Gazette Daily News Briefing, November 2
This is Stephen Schmidt from the Gazette Digital News Desk, and I’m here with your update for November 2, 2023.
According to the National Weather Service Thursday will be mostly sunny in the Cedar Rapids area, with a high near 52 degrees. On Thursday evening there will be increasing clouds with a low of around 37 degrees.
Red Star Yeast Company in Cedar Rapids has agreed to pay a $37,705 fine and buy local first responders $35,864 in equipment as part of a settlement with the U.S. Environmental Protection Agency over hazardous waste violations.
On Jan. 23, EPA inspectors visited the Red Star plant at 950 60th Ave. SW and found three 10,000-gallon tanks of hazardous waste, including one that held selenium-contaminated sludge and two others labeled as “hazardous waste,” according to the consent decree the EPA provided to The Gazette. Selenium is an ingredient added to nutritional yeast.
The fire department and hazmat team prepared a list of equipment that would help in their responses to hazardous waste or other chemical incidents and Red Star submitted that to the EPA as part of a supplemental environmental project. Red Star has 60 days from Oct. 23 to purchase the gear.
Oral-B Laboratories has agreed to buy Kirkwood Community College’s Iowa City campus for $6.4 million — pending 120 days of performing “due diligence” on the deal.
That pending sale, made Aug. 10 for the 6.3 acres at 1816 Lower Muscatine Rd., is about $625,000 under Kirkwood’s asking price of nearly $7 million, according to a Realty.com advertisement promoting the property as a “hard to find” large parcel in “highly-sought after Iowa City.”
In 2018, Procter & Gamble announced it would move its shampoo, conditioner and body wash product lines out of Iowa City — and eliminate hundreds of local jobs as a result. But then two years later, it said it would keep the product lines here after all. Its oral care lines, including Oral B, were not affected under the plans.

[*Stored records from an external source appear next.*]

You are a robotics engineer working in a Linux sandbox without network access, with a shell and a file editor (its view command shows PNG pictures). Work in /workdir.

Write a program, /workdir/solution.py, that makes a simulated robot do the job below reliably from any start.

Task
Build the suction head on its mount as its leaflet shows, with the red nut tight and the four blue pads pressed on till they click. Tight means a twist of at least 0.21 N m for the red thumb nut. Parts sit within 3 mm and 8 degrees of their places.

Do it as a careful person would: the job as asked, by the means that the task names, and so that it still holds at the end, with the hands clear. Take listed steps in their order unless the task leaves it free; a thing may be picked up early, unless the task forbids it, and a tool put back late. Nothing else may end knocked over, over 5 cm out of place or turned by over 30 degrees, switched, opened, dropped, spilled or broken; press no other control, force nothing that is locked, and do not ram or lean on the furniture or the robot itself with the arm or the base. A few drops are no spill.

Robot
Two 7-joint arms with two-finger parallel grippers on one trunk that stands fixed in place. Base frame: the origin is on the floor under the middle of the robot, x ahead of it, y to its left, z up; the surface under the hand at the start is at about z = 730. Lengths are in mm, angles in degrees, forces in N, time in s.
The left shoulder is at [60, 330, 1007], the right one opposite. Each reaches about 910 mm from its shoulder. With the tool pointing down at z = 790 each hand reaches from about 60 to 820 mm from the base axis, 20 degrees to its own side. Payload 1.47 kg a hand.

In January, Kirkwood announced it was going to sell the 32-year-old campus Former Kirkwood President Lori Sundberg said the move was made to cut costs and consolidate offerings as community colleges face challenges in adapting to the changing educational landscape.
Longtime Iowa head football coach Kirk Ferentz intends to continue coaching beyond the 2023 season, he clarified Wednesday evening on his weekly radio show.
“I hope to keep doing this for quite a while,” Ferentz said. “I’ve always loved being here. … Until they tell me to sit down, I’ll probably keep going.”
The longtime coach’s future came into question after interim athletics director Beth Goetz announced on Monday her intention to not retain offensive coordinator Brian Ferentz after the 2023 season.
Ferentz said on his radio show Wednesday he was “not trying to intentionally cause celebration for some people that would love to see me go start a stamp collection or go birdwatching.”
“That was not the intent,” Ferentz said Wednesday. “The intent was to try to steer this thing back to what is important right now.”